Ocular Therapeutix announced that its investigational hydrogel, Axpaxli, outperformed Regeneron’s Eylea in maintaining vision for patients with wet age-related macular degeneration (AMD) during a late-stage clinical trial. The company now plans to consult with the U.S. Food and Drug Administration (FDA) to discuss the regulatory pathway for Axpaxli and intends to submit an approval application.
In the Phase 3 SOL-1 study, Ocular enrolled 344 patients with wet AMD who had not received previous treatment. After an initial eight-week loading period using two doses of Eylea, participants were randomly assigned to receive either Axpaxli or continue with Eylea for another 36 weeks. At this point, 74.1% of those treated with Axpaxli lost fewer than 15 letters on a visual acuity chart from baseline, compared to 55.8% in the Eylea group—a difference described as statistically significant by Ocular.
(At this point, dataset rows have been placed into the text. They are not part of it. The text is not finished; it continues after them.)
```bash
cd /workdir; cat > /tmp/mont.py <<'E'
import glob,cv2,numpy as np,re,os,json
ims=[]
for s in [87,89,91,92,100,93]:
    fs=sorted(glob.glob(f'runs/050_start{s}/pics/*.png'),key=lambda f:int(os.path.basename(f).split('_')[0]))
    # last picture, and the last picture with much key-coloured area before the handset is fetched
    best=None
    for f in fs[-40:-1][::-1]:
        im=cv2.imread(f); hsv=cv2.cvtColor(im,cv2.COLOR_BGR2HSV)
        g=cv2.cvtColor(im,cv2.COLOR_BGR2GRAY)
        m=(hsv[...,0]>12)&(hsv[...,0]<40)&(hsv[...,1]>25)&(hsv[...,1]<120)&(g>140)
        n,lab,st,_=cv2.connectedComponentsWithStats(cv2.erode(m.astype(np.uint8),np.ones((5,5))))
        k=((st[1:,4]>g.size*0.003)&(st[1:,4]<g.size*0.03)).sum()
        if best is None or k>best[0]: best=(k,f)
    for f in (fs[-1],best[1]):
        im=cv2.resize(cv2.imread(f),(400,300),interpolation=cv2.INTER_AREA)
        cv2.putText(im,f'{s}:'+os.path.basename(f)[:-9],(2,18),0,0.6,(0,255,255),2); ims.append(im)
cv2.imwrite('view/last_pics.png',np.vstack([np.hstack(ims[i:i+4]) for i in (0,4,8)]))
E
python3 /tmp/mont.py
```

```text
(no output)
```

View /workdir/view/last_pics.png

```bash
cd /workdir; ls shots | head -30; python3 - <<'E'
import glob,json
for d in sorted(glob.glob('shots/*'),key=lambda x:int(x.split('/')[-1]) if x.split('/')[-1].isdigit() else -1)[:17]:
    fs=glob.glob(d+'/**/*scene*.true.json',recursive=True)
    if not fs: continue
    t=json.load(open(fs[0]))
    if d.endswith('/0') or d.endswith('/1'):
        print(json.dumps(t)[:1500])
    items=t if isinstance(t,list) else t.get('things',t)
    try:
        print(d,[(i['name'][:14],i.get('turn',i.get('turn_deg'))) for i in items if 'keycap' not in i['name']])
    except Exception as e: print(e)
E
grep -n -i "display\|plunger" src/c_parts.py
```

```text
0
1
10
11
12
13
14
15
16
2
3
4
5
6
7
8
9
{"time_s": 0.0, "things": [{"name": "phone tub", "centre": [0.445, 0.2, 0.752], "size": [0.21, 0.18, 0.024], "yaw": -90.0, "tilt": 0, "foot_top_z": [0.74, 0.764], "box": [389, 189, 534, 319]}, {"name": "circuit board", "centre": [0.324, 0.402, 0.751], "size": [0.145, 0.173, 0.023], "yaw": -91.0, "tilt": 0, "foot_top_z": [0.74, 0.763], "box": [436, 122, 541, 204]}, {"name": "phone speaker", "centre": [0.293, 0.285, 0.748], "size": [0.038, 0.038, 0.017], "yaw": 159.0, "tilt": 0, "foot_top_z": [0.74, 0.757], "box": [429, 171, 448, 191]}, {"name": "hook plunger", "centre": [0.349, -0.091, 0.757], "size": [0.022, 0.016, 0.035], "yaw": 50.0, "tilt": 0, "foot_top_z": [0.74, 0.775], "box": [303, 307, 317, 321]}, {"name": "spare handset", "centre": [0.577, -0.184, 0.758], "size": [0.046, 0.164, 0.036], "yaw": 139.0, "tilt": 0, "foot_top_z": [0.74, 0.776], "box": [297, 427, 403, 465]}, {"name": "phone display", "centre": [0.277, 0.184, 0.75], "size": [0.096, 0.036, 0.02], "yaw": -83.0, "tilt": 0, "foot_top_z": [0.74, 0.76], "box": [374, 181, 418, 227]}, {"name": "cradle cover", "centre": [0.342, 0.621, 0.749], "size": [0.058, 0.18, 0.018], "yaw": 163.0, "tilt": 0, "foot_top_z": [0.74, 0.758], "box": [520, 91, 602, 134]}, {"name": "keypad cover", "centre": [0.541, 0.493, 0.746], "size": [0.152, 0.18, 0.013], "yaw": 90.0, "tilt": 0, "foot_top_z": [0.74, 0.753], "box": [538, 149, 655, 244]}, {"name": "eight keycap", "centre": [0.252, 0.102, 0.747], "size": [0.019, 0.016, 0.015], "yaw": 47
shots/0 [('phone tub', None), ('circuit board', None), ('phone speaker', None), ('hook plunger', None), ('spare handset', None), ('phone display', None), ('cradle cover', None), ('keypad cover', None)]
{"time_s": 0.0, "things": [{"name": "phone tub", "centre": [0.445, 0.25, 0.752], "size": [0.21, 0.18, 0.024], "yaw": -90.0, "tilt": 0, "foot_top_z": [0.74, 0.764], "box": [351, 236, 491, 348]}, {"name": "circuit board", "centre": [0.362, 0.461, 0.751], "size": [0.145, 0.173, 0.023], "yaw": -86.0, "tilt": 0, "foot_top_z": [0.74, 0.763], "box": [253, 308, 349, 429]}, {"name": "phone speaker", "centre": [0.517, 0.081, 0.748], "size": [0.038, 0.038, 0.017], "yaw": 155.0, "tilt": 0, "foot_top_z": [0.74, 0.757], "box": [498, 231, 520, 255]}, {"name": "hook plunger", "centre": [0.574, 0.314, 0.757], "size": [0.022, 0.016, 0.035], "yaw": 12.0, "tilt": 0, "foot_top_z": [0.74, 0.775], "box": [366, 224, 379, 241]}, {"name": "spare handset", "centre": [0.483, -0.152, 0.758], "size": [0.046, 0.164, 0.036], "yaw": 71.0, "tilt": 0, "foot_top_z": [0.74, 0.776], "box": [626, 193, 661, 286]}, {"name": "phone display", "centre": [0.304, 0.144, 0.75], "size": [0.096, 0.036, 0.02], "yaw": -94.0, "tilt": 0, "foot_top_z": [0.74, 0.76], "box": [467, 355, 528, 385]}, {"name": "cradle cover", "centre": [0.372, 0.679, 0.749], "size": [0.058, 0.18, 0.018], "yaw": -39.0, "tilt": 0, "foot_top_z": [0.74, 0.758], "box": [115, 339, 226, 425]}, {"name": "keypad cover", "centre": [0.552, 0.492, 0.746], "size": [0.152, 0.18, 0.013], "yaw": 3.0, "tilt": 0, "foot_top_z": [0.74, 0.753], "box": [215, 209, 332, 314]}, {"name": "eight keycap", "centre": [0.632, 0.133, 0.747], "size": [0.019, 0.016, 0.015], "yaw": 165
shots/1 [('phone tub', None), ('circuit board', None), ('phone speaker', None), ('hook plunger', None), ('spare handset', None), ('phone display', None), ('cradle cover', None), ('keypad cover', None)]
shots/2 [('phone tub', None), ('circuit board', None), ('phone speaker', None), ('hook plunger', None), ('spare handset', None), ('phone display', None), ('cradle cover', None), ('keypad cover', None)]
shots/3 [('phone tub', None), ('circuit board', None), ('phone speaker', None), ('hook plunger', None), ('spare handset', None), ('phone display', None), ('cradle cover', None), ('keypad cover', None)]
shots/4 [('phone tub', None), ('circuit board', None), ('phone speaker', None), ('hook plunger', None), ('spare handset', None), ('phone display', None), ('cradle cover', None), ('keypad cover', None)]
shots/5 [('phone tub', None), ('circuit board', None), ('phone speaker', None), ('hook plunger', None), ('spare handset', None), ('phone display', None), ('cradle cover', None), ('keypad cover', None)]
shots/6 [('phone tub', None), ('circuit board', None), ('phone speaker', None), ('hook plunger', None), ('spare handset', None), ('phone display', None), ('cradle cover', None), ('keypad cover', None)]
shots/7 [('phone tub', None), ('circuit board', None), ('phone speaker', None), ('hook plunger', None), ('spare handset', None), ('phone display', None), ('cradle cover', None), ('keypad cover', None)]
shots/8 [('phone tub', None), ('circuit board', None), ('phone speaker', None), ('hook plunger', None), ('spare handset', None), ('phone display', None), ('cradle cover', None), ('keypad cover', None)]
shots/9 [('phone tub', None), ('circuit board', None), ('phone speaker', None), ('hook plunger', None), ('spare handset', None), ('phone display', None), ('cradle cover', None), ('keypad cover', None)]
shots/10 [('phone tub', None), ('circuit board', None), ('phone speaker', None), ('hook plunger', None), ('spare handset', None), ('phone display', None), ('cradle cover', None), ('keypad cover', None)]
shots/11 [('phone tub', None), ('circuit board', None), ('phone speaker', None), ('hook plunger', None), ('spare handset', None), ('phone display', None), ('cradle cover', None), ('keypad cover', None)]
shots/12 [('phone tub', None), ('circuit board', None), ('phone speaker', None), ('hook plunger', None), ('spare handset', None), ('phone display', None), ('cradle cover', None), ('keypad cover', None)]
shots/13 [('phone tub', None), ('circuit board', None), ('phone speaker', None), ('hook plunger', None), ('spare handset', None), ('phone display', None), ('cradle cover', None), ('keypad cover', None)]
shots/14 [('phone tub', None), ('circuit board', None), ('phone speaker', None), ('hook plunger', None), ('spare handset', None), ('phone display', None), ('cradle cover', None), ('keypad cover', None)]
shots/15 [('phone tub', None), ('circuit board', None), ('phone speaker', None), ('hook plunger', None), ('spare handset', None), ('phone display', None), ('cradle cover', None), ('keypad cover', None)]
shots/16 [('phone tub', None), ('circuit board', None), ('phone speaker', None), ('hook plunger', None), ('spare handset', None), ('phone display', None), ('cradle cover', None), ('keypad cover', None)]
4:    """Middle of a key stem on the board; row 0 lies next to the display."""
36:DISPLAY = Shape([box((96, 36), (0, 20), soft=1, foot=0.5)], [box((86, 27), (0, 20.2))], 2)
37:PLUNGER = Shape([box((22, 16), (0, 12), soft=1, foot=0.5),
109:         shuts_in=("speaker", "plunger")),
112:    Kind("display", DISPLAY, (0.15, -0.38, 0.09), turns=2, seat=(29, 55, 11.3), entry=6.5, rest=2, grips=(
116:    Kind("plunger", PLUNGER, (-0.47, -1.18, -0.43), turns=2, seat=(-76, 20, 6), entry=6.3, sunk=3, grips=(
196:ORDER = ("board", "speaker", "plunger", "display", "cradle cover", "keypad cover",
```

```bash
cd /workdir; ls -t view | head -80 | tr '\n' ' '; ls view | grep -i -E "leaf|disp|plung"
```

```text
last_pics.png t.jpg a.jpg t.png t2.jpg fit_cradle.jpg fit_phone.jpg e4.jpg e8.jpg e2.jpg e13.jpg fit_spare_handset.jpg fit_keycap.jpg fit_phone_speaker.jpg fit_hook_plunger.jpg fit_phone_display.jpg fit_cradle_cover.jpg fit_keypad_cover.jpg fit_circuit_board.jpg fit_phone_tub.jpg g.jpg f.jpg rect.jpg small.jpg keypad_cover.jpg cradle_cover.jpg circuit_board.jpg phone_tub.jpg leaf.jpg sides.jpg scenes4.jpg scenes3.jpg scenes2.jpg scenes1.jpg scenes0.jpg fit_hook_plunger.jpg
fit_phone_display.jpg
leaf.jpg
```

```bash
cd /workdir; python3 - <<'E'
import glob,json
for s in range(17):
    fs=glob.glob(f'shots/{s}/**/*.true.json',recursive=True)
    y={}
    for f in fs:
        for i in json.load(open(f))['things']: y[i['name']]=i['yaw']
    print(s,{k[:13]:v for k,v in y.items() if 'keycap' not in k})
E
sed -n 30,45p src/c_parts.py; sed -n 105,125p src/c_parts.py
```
The company continued monitoring patients up to 52 weeks and reported that 65.9% of those on Axpaxli maintained their vision gains, versus 44.2% among those treated only with Eylea. Exploratory endpoints such as fluid control and reduced need for rescue medication were also met by Axpaxli.
Analysts at William Blair commented on February 5: “We believe Ocular’s lead asset, Axpaxli, has the potential to represent a significant advance in the treatment of wet AMD.” In their note following Ocular’s full year 2025 earnings report, they described the SOL-1 results as “a major catalyst for the stock” and said it “significantly expedites a potential approval” for Axpaxli.
If approved by regulators, Axpaxli would become the first tyrosine kinase inhibitor available for treating wet AMD. Detailed findings from SOL-1 are scheduled to be presented at a medical conference later this month.
Ocular is also conducting another Phase 3 trial called SOL-R involving 631 patients to test whether Axpaxli is not inferior to Eylea. Enrollment for SOL-R was completed in March 2025, and topline data are expected in early 2027.
As of December 31, 2025, Ocular reported having $737.1 million in cash and equivalents, which it expects will support operations into 2028.